Poussant un long soupir, le lycan revint sur ses pas et ouvrit de nouveau la porte de sa chambre. Il s’aventura dans le couloir et se dirigea vers les cuisines. Pour la première fois depuis longtemps, il appréhendait la réaction de Rosalya. Normalement, il adorait la faire crier, mais cette fois, il devait préparer un goûter pour les deux jeunes filles qui l’attendaient et il craignait que la vieille cuisinière lui en fasse voir de toutes les couleurs. Non pas qu’elle n’était pas dans son droit de le faire… mais il aurait espéré un autre moment que celui-ci. Il était à quelques mètres de la pièce tant convoitée et s’arrêta net. Mais… mais… il était nerveux à l’idée d’y aller? Voilà qui était nouveau et demandait matière à réflexion… En fait, il ne voulait tellement pas revenir les mains vides, que ça l’angoissait. Prenant à nouveau une grande inspiration, il entra finalement aux cuisines d’un pas décidé.

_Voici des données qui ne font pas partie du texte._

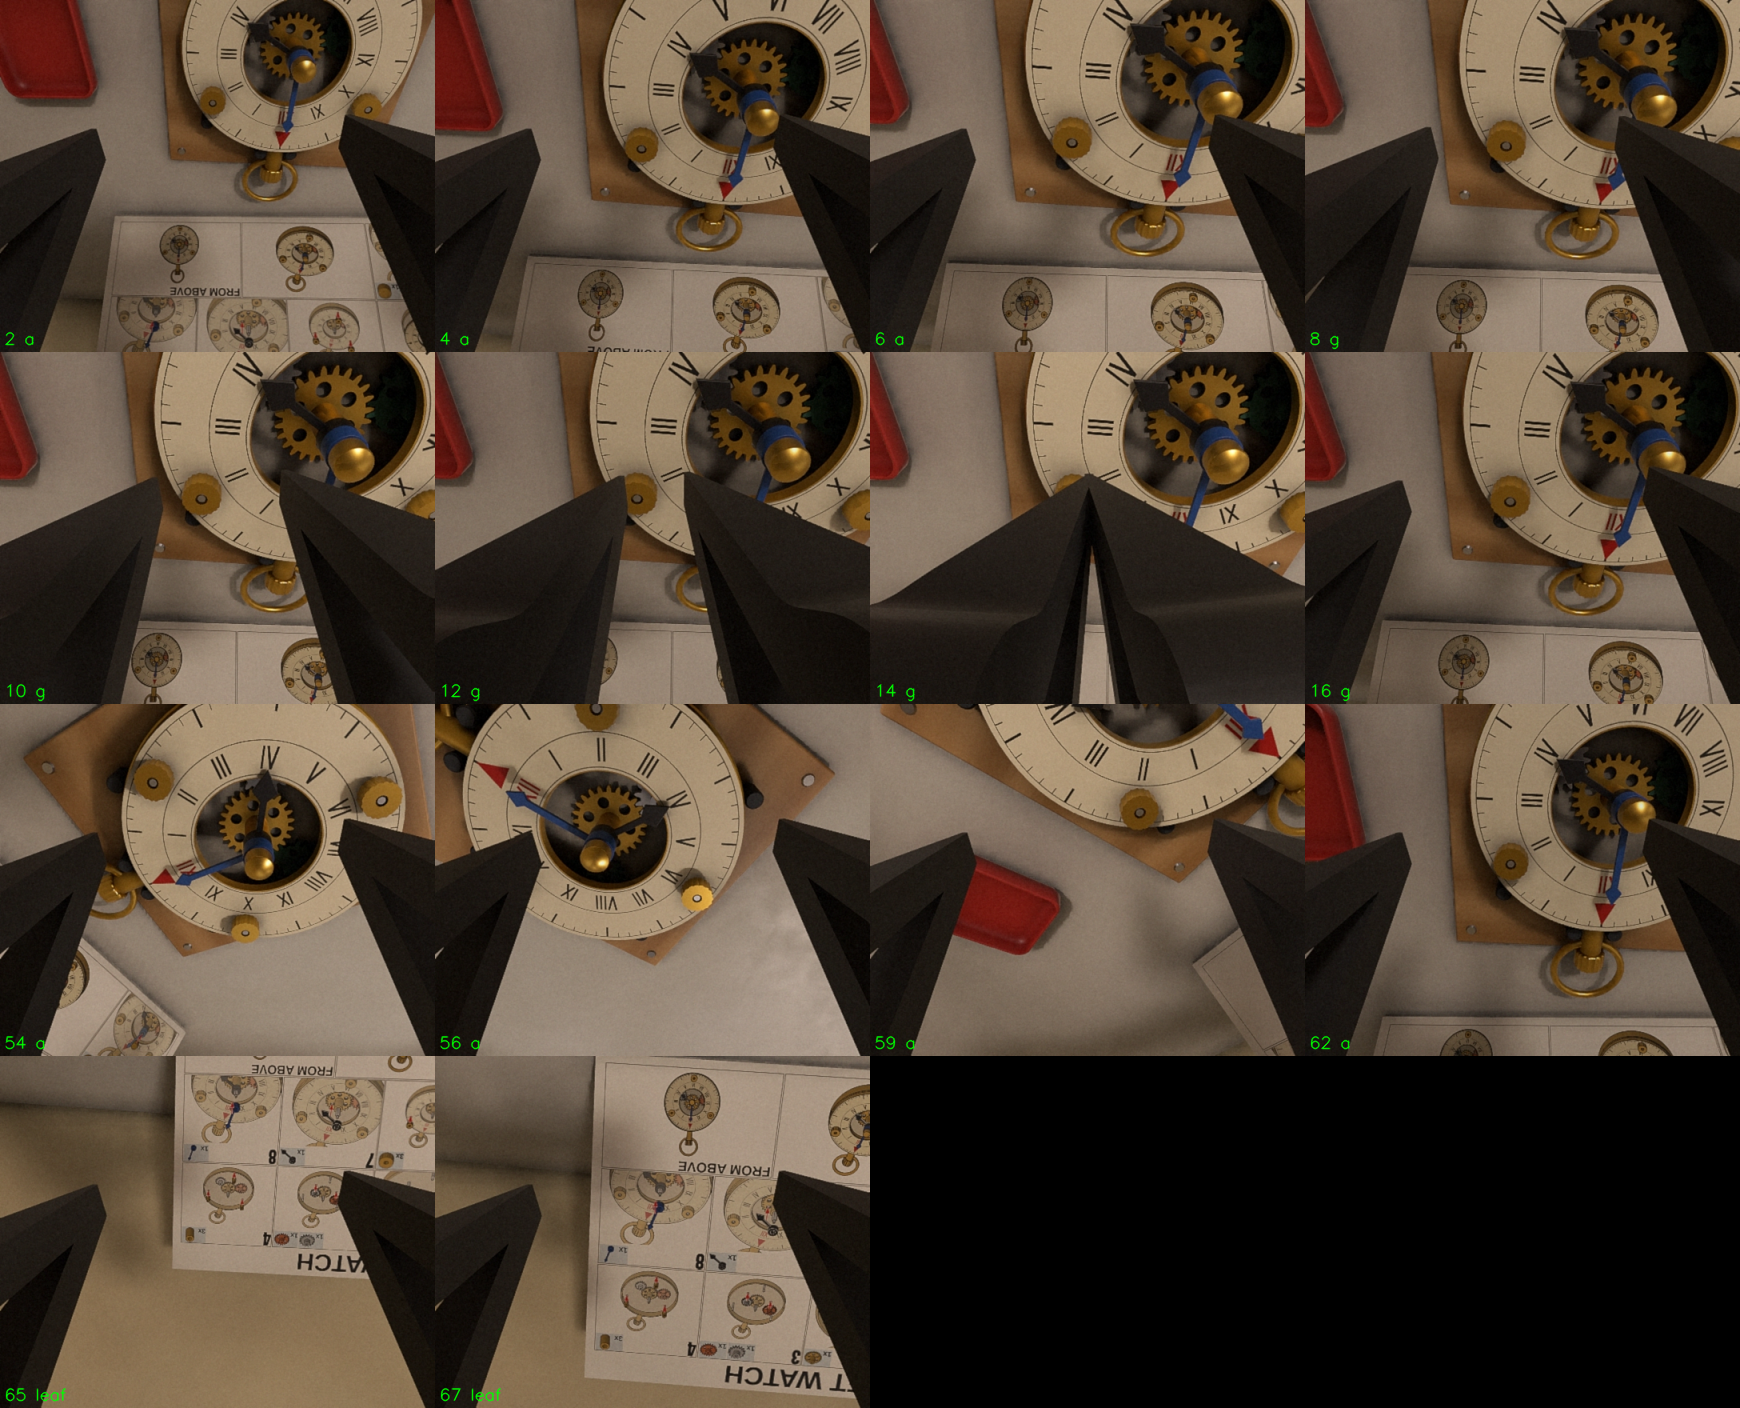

- Bonjour, je viens de la part de la princesse Aemi et j’aimerais faire préparer un panier pique-nique pour trois personnes accompagné d’une théière remplie de thé au jasmin.

Levant le regard, il vit le sourire narquois et victorieux que Rosalya lui lançait.


- Tiens tiens tiens, Yahto, quelle belle surprise! Habillé comme ça, tu as presque l’air d’un homme! C’est étrange à quel point tu deviens poli lorsqu’il s’agit de plaire à ta maîtresse!

- Oh ça va, hein. Je suis sérieux cette fois. C’est pour sa majestée Aemi. Quelques petits gâteaux aux fraises avec des fruits frais, quelques morceaux de fromages et des noix seraient vraiment appréciés… S’il-te-plaît, Rosalya?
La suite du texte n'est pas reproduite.